Opinión

El estrecho margen de la libertad individual

Este predominio absoluto e indiscutible de los expertos ha generado una deriva hacia una utopía que combina rasgos de Un Mundo Feliz, con otros de 1984

  • Imagen de un cartel feminista en una manifestación contra la violencia de género

Aunque discrepen en las causas, muchos autores coinciden en que la libertad de expresión, de opinión, se encuentra en retroceso en Occidente ante el imperio de una ortodoxia del pensamiento y el ascenso de una mentalidad censora, de cancelación de los disidentes, de intolerancia con la discrepancia, la crítica y el debate. Mientras tanto, se multiplican las leyes que, asignando derechos especiales a colectivos concretos, vulneran principios fundamentales como la igualdad ante la ley o, incluso, la presunción de inocencia, mientras se difuminan esos cruciales mecanismos que establecen límites al ejercicio del poder. Todos estos elementos parecen cuestionar la propia existencia del estado liberal.

Hay quienes creen ver, incluso, una senda de convergencia con regímenes como el de China y aunque, por suerte, aún media una notable distancia, no es señal halagüeña que se imiten algunas ocurrencias surgidas en aquellas latitudes. En cualquier caso, resulta paradójico que el enorme avance de la ciencia y la tecnología haya desembocado en el surgimiento de nuevos dogmas y el estrechamiento de la libre opinión. O quizá no sea tan paradójico.

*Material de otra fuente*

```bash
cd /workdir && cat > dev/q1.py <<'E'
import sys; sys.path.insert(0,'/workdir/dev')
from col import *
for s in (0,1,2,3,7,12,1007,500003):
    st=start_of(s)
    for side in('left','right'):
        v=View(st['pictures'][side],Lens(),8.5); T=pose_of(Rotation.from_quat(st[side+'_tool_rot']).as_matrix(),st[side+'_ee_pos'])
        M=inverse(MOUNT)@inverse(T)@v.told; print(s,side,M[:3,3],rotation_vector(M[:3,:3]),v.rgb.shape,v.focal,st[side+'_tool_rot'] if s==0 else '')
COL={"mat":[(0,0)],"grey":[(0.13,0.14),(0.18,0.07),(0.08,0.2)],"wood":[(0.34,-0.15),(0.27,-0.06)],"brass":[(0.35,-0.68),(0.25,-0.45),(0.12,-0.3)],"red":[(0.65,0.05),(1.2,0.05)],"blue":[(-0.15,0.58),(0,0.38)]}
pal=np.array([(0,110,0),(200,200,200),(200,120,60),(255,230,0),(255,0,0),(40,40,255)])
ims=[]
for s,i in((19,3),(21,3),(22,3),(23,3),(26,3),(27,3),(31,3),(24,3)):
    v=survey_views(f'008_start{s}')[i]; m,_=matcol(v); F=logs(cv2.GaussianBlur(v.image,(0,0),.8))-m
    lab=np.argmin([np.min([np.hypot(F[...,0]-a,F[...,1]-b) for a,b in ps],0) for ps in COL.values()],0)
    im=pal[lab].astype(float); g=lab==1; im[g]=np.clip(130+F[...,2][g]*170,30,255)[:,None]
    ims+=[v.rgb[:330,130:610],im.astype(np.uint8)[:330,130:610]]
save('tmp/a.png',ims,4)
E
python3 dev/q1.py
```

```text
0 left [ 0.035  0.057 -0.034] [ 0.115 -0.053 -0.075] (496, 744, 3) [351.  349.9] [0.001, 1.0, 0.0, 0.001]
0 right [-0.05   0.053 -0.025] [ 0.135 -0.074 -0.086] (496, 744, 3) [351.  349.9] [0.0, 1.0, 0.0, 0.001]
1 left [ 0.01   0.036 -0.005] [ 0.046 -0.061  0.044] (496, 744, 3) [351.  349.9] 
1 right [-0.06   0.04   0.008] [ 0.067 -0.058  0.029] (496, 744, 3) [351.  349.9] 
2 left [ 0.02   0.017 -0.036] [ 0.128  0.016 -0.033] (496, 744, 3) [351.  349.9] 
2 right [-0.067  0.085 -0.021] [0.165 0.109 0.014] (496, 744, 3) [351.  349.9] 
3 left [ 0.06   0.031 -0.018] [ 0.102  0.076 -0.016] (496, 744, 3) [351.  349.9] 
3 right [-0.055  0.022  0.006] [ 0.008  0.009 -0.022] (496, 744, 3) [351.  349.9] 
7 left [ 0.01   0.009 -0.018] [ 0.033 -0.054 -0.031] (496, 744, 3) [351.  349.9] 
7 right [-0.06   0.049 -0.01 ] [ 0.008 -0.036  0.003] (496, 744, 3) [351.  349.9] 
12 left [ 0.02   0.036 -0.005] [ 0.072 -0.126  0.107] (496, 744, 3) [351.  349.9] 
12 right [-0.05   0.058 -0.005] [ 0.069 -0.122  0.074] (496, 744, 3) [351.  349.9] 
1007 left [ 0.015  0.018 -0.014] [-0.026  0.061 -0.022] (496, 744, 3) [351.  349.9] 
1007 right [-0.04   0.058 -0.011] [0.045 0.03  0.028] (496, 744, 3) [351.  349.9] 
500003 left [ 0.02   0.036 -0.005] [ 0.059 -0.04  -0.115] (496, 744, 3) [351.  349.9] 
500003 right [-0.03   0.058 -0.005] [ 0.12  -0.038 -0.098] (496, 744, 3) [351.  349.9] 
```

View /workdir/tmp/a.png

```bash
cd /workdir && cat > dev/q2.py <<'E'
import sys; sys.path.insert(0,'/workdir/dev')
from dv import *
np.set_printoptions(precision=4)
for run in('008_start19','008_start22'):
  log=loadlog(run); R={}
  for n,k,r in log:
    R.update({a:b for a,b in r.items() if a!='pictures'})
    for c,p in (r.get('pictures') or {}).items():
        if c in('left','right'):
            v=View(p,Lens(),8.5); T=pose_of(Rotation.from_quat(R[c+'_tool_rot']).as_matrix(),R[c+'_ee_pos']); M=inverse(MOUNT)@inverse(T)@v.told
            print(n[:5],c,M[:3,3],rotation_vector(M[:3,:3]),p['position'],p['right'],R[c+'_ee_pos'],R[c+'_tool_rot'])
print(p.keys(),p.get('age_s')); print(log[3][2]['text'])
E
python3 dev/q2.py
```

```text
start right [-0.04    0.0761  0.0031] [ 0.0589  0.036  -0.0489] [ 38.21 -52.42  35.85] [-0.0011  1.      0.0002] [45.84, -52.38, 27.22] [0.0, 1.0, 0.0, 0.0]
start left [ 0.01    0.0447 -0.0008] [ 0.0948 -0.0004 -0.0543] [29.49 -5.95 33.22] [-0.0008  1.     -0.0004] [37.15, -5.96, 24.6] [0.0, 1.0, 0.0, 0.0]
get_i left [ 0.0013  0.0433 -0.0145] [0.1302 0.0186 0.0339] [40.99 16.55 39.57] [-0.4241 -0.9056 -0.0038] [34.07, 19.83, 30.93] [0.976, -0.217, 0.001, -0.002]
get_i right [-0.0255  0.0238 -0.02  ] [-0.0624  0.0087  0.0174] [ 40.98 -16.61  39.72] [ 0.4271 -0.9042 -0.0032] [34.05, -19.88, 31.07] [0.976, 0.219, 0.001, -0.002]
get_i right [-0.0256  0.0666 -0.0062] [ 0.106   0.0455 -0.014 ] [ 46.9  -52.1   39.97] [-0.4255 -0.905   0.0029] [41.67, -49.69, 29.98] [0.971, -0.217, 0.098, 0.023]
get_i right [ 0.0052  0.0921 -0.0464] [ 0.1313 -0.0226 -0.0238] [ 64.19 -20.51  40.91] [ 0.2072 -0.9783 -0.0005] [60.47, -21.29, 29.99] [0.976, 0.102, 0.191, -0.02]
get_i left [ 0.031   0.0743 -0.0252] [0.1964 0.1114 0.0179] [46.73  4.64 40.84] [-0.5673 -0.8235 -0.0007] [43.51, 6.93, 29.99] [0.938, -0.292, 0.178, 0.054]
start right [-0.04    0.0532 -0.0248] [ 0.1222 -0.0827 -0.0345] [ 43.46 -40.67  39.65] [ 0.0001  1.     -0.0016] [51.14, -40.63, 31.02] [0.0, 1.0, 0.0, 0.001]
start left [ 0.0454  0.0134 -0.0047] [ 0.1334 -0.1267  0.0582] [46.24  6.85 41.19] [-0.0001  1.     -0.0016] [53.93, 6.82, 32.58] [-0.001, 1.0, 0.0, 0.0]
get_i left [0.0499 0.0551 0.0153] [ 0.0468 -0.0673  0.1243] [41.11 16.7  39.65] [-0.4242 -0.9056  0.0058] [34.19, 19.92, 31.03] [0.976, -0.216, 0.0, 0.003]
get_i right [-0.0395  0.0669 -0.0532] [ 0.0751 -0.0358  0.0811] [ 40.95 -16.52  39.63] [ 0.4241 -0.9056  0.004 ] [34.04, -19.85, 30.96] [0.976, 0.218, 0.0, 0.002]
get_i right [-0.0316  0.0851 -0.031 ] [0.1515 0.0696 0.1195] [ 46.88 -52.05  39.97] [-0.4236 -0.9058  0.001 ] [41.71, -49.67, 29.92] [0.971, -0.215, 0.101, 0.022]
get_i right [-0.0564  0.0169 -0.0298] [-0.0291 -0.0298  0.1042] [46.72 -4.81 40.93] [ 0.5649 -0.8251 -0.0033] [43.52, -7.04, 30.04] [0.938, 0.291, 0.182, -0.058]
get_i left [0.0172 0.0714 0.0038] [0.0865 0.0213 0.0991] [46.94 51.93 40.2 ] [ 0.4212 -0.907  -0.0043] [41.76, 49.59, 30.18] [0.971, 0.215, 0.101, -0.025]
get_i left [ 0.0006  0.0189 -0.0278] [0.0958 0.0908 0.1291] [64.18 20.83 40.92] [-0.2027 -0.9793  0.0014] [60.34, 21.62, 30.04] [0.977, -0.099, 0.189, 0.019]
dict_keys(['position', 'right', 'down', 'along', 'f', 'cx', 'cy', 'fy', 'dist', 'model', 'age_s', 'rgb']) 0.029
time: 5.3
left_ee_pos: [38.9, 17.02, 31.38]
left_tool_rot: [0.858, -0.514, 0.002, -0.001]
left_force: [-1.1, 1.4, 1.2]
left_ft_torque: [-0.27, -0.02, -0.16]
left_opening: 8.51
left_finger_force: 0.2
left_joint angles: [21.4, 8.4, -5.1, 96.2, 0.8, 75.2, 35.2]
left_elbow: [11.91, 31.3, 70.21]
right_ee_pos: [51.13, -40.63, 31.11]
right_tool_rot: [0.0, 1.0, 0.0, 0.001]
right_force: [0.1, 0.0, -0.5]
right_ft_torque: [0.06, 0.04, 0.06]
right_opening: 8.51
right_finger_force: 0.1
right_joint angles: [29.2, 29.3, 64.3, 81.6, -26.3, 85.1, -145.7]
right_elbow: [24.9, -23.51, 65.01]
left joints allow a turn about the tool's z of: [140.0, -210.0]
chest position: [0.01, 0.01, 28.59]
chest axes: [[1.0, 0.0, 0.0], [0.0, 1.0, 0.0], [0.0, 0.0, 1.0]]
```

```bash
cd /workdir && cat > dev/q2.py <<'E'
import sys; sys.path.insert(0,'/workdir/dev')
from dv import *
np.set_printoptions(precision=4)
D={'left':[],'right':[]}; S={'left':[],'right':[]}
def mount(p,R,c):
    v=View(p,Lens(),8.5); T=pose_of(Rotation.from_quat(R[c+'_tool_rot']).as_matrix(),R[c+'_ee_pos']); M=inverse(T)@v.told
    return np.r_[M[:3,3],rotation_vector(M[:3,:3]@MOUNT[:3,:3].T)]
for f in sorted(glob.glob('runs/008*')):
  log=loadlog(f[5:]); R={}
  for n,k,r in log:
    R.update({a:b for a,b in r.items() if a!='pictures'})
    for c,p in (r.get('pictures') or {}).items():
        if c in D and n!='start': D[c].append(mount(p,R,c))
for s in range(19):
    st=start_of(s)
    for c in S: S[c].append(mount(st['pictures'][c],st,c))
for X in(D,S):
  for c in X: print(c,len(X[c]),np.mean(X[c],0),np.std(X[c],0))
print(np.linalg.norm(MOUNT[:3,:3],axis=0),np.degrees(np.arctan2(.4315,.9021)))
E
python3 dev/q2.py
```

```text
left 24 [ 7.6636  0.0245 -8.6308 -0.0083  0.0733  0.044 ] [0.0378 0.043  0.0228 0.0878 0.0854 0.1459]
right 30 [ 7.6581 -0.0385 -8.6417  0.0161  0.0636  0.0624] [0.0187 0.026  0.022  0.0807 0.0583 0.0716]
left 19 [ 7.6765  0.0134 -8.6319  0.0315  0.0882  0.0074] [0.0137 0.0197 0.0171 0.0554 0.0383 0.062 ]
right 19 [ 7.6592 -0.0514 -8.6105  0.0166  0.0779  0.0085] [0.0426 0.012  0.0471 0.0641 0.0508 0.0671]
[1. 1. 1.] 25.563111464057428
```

La libertad es incompatible con la existencia de ortodoxias o verdades absolutas: necesita un espacio de duda, de consciencia de nuestras propias limitaciones. Los dogmas obligatorios suelen surgir cuando se trastoca el curso natural de los cambios, ese delicado proceso por el que los nuevos conocimientos, actitudes e ideas se van incorporando al acervo heredado del pasado. La tensión entre tradición y nuevos valores, entre creencias (doxa) y nuevos conocimientos (episteme), es tan antigua que ya fue objeto de debate en la Grecia clásica. Pues bien, la libertad individual requiere una relación armónica entre ambos, un equilibrio que no puede inclinarse excesivamente hacia ninguno de los extremos sin que aparezca la amenazadora sombra de la verdad absoluta. Porque lo antiguo necesita el contrapeso de lo nuevo; y lo nuevo de lo antiguo.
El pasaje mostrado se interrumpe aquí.